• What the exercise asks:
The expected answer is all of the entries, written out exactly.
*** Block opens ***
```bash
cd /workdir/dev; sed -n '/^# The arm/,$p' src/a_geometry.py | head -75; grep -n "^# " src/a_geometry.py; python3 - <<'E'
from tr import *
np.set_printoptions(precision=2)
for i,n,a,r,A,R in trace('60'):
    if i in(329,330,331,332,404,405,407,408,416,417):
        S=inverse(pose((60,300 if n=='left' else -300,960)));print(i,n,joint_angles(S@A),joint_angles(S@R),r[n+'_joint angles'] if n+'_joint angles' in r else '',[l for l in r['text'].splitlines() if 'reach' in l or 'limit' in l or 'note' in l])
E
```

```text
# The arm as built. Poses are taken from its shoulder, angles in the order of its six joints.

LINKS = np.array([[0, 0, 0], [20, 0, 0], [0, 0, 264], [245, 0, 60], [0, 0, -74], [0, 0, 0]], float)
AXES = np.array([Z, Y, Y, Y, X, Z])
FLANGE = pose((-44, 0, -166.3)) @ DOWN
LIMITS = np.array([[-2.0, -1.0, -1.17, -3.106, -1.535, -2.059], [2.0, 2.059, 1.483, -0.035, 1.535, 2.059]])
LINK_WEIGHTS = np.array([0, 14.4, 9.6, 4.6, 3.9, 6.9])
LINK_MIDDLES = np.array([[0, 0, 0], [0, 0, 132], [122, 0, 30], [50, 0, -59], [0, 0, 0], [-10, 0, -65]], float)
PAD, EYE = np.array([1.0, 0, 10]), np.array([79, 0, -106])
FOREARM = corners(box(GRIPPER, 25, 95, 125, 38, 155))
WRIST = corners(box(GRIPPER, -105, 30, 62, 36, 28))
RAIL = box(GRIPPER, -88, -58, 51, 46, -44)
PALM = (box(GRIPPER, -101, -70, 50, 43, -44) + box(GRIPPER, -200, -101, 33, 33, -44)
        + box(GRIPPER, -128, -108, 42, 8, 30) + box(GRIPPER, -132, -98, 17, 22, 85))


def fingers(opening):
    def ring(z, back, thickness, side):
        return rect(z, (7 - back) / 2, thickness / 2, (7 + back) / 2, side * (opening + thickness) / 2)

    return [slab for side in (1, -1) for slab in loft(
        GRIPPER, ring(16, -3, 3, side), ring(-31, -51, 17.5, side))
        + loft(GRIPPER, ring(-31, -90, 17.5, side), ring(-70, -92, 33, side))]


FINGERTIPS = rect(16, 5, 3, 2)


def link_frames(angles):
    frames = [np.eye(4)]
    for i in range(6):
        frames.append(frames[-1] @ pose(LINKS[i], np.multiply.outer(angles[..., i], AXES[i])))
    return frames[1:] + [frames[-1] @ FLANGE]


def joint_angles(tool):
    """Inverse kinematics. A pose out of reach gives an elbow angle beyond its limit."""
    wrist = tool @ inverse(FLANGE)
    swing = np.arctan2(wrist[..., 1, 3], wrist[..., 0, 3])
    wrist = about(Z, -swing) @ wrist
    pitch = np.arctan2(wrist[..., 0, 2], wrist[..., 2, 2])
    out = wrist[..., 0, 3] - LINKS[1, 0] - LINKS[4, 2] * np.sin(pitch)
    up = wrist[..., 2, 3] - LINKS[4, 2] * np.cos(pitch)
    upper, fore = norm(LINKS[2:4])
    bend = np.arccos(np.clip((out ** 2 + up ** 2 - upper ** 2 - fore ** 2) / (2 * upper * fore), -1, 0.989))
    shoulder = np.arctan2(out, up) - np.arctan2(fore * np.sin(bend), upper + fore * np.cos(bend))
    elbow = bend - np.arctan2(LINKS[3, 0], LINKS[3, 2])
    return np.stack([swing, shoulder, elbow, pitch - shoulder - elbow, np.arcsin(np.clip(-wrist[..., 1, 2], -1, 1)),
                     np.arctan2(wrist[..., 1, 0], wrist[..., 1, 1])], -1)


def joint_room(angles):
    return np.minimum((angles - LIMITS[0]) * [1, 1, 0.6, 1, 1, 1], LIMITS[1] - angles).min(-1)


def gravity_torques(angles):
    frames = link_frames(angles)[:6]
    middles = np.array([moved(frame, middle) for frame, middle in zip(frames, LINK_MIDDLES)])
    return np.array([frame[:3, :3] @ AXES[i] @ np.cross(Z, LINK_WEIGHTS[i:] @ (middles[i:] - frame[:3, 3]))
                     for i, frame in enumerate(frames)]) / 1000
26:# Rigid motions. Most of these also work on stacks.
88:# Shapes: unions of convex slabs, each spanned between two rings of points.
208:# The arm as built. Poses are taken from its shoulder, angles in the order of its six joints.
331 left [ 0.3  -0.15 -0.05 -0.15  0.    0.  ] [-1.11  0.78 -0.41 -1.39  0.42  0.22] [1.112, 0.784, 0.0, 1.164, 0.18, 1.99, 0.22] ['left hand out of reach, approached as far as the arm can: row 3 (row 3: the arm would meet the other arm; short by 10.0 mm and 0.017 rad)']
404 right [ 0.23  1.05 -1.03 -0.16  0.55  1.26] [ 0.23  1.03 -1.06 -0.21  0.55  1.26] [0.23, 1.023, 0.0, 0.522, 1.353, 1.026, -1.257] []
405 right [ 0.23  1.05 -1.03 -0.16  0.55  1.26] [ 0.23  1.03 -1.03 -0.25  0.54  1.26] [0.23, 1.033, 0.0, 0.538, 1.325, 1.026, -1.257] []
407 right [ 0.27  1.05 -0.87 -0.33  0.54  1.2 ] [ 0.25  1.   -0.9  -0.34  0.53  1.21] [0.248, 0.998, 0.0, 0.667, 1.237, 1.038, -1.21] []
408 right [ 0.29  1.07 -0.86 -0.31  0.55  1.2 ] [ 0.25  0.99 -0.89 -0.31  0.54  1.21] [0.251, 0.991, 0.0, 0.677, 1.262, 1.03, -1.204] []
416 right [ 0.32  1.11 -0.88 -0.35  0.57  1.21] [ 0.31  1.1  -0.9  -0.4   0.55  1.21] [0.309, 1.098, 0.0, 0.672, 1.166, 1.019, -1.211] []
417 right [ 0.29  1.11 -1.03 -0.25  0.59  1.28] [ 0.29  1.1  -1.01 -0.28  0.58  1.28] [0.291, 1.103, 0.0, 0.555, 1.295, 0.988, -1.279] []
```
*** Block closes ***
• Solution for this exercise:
```bash
cd /workdir/dev; sed -n '/^# The arm/,$p' src/a_geometry.py | head -75; grep -n "^# " src/a_geometry.py; python3 - <<'E'
from tr import *
np.set_printoptions(precision=2)
for i,n,a,r,A,R in trace('60'):
    if i in(329,330,331,332,404,405,407,408,416,417):
        S=inverse(pose((60,300 if n=='left' else -300,960)));print(i,n,joint_angles(S@A),joint_angles(S@R),r[n+'_joint angles'] if n+'_joint angles' in r else '',[l for l in r['text'].splitlines() if 'reach' in l or 'limit' in l or 'note' in l])
E
```

```text
# The arm as built. Poses are taken from its shoulder, angles in the order of its six joints.

LINKS = np.array([[0, 0, 0], [20, 0, 0], [0, 0, 264], [245, 0, 60], [0, 0, -74], [0, 0, 0]], float)
AXES = np.array([Z, Y, Y, Y, X, Z])
FLANGE = pose((-44, 0, -166.3)) @ DOWN
LIMITS = np.array([[-2.0, -1.0, -1.17, -3.106, -1.535, -2.059], [2.0, 2.059, 1.483, -0.035, 1.535, 2.059]])
LINK_WEIGHTS = np.array([0, 14.4, 9.6, 4.6, 3.9, 6.9])
LINK_MIDDLES = np.array([[0, 0, 0], [0, 0, 132], [122, 0, 30], [50, 0, -59], [0, 0, 0], [-10, 0, -65]], float)
PAD, EYE = np.array([1.0, 0, 10]), np.array([79, 0, -106])
FOREARM = corners(box(GRIPPER, 25, 95, 125, 38, 155))
WRIST = corners(box(GRIPPER, -105, 30, 62, 36, 28))
RAIL = box(GRIPPER, -88, -58, 51, 46, -44)
PALM = (box(GRIPPER, -101, -70, 50, 43, -44) + box(GRIPPER, -200, -101, 33, 33, -44)
        + box(GRIPPER, -128, -108, 42, 8, 30) + box(GRIPPER, -132, -98, 17, 22, 85))


def fingers(opening):
    def ring(z, back, thickness, side):
        return rect(z, (7 - back) / 2, thickness / 2, (7 + back) / 2, side * (opening + thickness) / 2)

    return [slab for side in (1, -1) for slab in loft(
        GRIPPER, ring(16, -3, 3, side), ring(-31, -51, 17.5, side))
        + loft(GRIPPER, ring(-31, -90, 17.5, side), ring(-70, -92, 33, side))]


FINGERTIPS = rect(16, 5, 3, 2)


def link_frames(angles):
    frames = [np.eye(4)]
    for i in range(6):
        frames.append(frames[-1] @ pose(LINKS[i], np.multiply.outer(angles[..., i], AXES[i])))
    return frames[1:] + [frames[-1] @ FLANGE]


def joint_angles(tool):
    """Inverse kinematics. A pose out of reach gives an elbow angle beyond its limit."""
    wrist = tool @ inverse(FLANGE)
    swing = np.arctan2(wrist[..., 1, 3], wrist[..., 0, 3])
    wrist = about(Z, -swing) @ wrist
    pitch = np.arctan2(wrist[..., 0, 2], wrist[..., 2, 2])
    out = wrist[..., 0, 3] - LINKS[1, 0] - LINKS[4, 2] * np.sin(pitch)
    up = wrist[..., 2, 3] - LINKS[4, 2] * np.cos(pitch)
    upper, fore = norm(LINKS[2:4])
    bend = np.arccos(np.clip((out ** 2 + up ** 2 - upper ** 2 - fore ** 2) / (2 * upper * fore), -1, 0.989))
    shoulder = np.arctan2(out, up) - np.arctan2(fore * np.sin(bend), upper + fore * np.cos(bend))
    elbow = bend - np.arctan2(LINKS[3, 0], LINKS[3, 2])
    return np.stack([swing, shoulder, elbow, pitch - shoulder - elbow, np.arcsin(np.clip(-wrist[..., 1, 2], -1, 1)),
                     np.arctan2(wrist[..., 1, 0], wrist[..., 1, 1])], -1)


def joint_room(angles):
    return np.minimum((angles - LIMITS[0]) * [1, 1, 0.6, 1, 1, 1], LIMITS[1] - angles).min(-1)


def gravity_torques(angles):
    frames = link_frames(angles)[:6]
    middles = np.array([moved(frame, middle) for frame, middle in zip(frames, LINK_MIDDLES)])
    return np.array([frame[:3, :3] @ AXES[i] @ np.cross(Z, LINK_WEIGHTS[i:] @ (middles[i:] - frame[:3, 3]))
                     for i, frame in enumerate(frames)]) / 1000
26:# Rigid motions. Most of these also work on stacks.
88:# Shapes: unions of convex slabs, each spanned between two rings of points.
208:# The arm as built. Poses are taken from its shoulder, angles in the order of its six joints.
331 left [ 0.3  -0.15 -0.05 -0.15  0.    0.  ] [-1.11  0.78 -0.41 -1.39  0.42  0.22] [1.112, 0.784, 0.0, 1.164, 0.18, 1.99, 0.22] ['left hand out of reach, approached as far as the arm can: row 3 (row 3: the arm would meet the other arm; short by 10.0 mm and 0.017 rad)']
404 right [ 0.23  1.05 -1.03 -0.16  0.55  1.26] [ 0.23  1.03 -1.06 -0.21  0.55  1.26] [0.23, 1.023, 0.0, 0.522, 1.353, 1.026, -1.257] []
405 right [ 0.23  1.05 -1.03 -0.16  0.55  1.26] [ 0.23  1.03 -1.03 -0.25  0.54  1.26] [0.23, 1.033, 0.0, 0.538, 1.325, 1.026, -1.257] []
407 right [ 0.27  1.05 -0.87 -0.33  0.54  1.2 ] [ 0.25  1.   -0.9  -0.34  0.53  1.21] [0.248, 0.998, 0.0, 0.667, 1.237, 1.038, -1.21] []
408 right [ 0.29  1.07 -0.86 -0.31  0.55  1.2 ] [ 0.25  0.99 -0.89 -0.31  0.54  1.21] [0.251, 0.991, 0.0, 0.677, 1.262, 1.03, -1.204] []
416 right [ 0.32  1.11 -0.88 -0.35  0.57  1.21] [ 0.31  1.1  -0.9  -0.4   0.55  1.21] [0.309, 1.098, 0.0, 0.672, 1.166, 1.019, -1.211] []
417 right [ 0.29  1.11 -1.03 -0.25  0.59  1.28] [ 0.29  1.1  -1.01 -0.28  0.58  1.28] [0.291, 1.103, 0.0, 0.555, 1.295, 0.988, -1.279] []
```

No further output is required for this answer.